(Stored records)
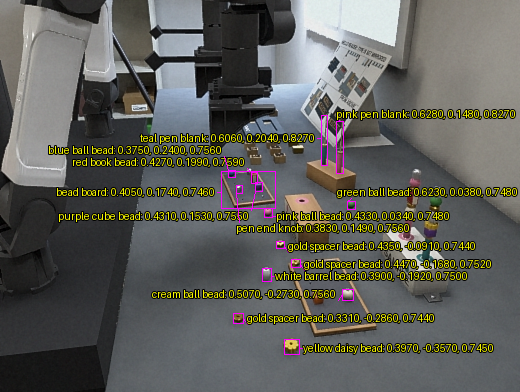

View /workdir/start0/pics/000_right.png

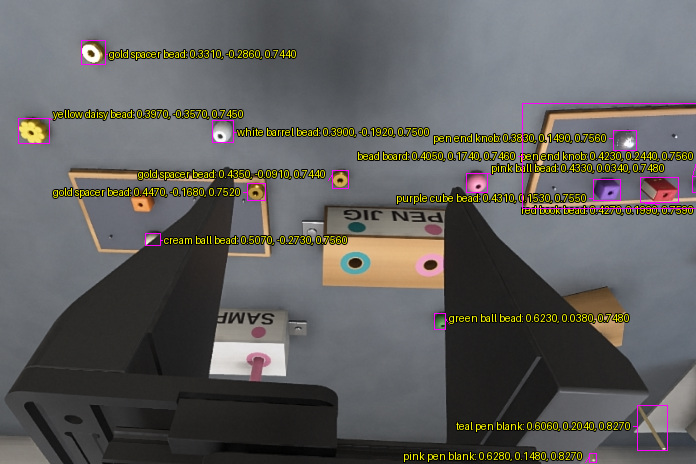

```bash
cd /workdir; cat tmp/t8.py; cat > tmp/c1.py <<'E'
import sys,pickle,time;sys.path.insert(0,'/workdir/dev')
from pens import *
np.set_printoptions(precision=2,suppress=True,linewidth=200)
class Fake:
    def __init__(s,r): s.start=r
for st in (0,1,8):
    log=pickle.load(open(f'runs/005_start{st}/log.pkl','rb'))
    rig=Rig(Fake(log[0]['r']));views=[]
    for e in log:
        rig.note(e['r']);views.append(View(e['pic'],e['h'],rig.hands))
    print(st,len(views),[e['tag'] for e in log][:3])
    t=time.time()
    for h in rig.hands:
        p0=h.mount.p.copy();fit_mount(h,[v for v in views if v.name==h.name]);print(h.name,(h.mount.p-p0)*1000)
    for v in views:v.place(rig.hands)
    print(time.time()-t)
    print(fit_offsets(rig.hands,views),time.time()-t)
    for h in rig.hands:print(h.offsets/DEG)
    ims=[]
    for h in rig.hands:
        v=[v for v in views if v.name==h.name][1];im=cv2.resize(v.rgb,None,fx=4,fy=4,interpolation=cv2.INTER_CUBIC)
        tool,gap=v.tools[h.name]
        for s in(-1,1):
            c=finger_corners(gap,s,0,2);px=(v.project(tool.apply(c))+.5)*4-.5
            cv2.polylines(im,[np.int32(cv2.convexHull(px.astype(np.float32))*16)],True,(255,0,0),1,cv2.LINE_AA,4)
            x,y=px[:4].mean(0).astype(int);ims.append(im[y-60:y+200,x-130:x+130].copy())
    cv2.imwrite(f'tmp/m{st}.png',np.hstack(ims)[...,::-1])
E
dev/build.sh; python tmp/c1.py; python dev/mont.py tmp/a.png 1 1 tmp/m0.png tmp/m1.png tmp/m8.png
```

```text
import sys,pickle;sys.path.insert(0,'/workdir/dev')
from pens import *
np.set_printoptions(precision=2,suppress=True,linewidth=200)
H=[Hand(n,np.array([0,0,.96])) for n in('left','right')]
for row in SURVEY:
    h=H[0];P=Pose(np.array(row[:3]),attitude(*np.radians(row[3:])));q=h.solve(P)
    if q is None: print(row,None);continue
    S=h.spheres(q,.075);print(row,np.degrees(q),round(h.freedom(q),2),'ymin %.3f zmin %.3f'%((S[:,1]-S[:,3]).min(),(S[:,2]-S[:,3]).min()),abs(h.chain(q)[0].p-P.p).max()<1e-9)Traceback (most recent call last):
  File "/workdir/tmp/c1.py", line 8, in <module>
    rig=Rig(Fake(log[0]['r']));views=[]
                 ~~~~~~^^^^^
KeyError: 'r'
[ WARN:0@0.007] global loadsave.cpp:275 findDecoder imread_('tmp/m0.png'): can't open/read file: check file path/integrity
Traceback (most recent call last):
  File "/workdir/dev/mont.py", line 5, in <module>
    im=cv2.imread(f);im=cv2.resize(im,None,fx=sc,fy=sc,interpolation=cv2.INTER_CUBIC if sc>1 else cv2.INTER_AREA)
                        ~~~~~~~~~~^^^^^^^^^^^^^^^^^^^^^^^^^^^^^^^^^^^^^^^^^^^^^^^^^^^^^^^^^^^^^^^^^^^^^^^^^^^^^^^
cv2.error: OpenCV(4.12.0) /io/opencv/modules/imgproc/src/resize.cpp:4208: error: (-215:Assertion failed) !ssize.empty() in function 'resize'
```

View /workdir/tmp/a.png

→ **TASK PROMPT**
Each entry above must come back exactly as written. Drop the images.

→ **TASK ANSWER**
View /workdir/start0/pics/000_right.png


```bash
cd /workdir; cat tmp/t8.py; cat > tmp/c1.py <<'E'
import sys,pickle,time;sys.path.insert(0,'/workdir/dev')
from pens import *
np.set_printoptions(precision=2,suppress=True,linewidth=200)
class Fake:
    def __init__(s,r): s.start=r
for st in (0,1,8):
    log=pickle.load(open(f'runs/005_start{st}/log.pkl','rb'))
    rig=Rig(Fake(log[0]['r']));views=[]
    for e in log:
        rig.note(e['r']);views.append(View(e['pic'],e['h'],rig.hands))
    print(st,len(views),[e['tag'] for e in log][:3])
    t=time.time()
    for h in rig.hands:
        p0=h.mount.p.copy();fit_mount(h,[v for v in views if v.name==h.name]);print(h.name,(h.mount.p-p0)*1000)
    for v in views:v.place(rig.hands)
    print(time.time()-t)
    print(fit_offsets(rig.hands,views),time.time()-t)
    for h in rig.hands:print(h.offsets/DEG)
    ims=[]
    for h in rig.hands:
        v=[v for v in views if v.name==h.name][1];im=cv2.resize(v.rgb,None,fx=4,fy=4,interpolation=cv2.INTER_CUBIC)
        tool,gap=v.tools[h.name]
        for s in(-1,1):
            c=finger_corners(gap,s,0,2);px=(v.project(tool.apply(c))+.5)*4-.5
            cv2.polylines(im,[np.int32(cv2.convexHull(px.astype(np.float32))*16)],True,(255,0,0),1,cv2.LINE_AA,4)
            x,y=px[:4].mean(0).astype(int);ims.append(im[y-60:y+200,x-130:x+130].copy())
    cv2.imwrite(f'tmp/m{st}.png',np.hstack(ims)[...,::-1])
E
dev/build.sh; python tmp/c1.py; python dev/mont.py tmp/a.png 1 1 tmp/m0.png tmp/m1.png tmp/m8.png
```

```text
import sys,pickle;sys.path.insert(0,'/workdir/dev')
from pens import *
np.set_printoptions(precision=2,suppress=True,linewidth=200)
H=[Hand(n,np.array([0,0,.96])) for n in('left','right')]
for row in SURVEY:
    h=H[0];P=Pose(np.array(row[:3]),attitude(*np.radians(row[3:])));q=h.solve(P)
    if q is None: print(row,None);continue
    S=h.spheres(q,.075);print(row,np.degrees(q),round(h.freedom(q),2),'ymin %.3f zmin %.3f'%((S[:,1]-S[:,3]).min(),(S[:,2]-S[:,3]).min()),abs(h.chain(q)[0].p-P.p).max()<1e-9)Traceback (most recent call last):
  File "/workdir/tmp/c1.py", line 8, in <module>
    rig=Rig(Fake(log[0]['r']));views=[]
                 ~~~~~~^^^^^
KeyError: 'r'
[ WARN:0@0.007] global loadsave.cpp:275 findDecoder imread_('tmp/m0.png'): can't open/read file: check file path/integrity
Traceback (most recent call last):
  File "/workdir/dev/mont.py", line 5, in <module>
    im=cv2.imread(f);im=cv2.resize(im,None,fx=sc,fy=sc,interpolation=cv2.INTER_CUBIC if sc>1 else cv2.INTER_AREA)
                        ~~~~~~~~~~^^^^^^^^^^^^^^^^^^^^^^^^^^^^^^^^^^^^^^^^^^^^^^^^^^^^^^^^^^^^^^^^^^^^^^^^^^^^^^^
cv2.error: OpenCV(4.12.0) /io/opencv/modules/imgproc/src/resize.cpp:4208: error: (-215:Assertion failed) !ssize.empty() in function 'resize'
```

View /workdir/tmp/a.png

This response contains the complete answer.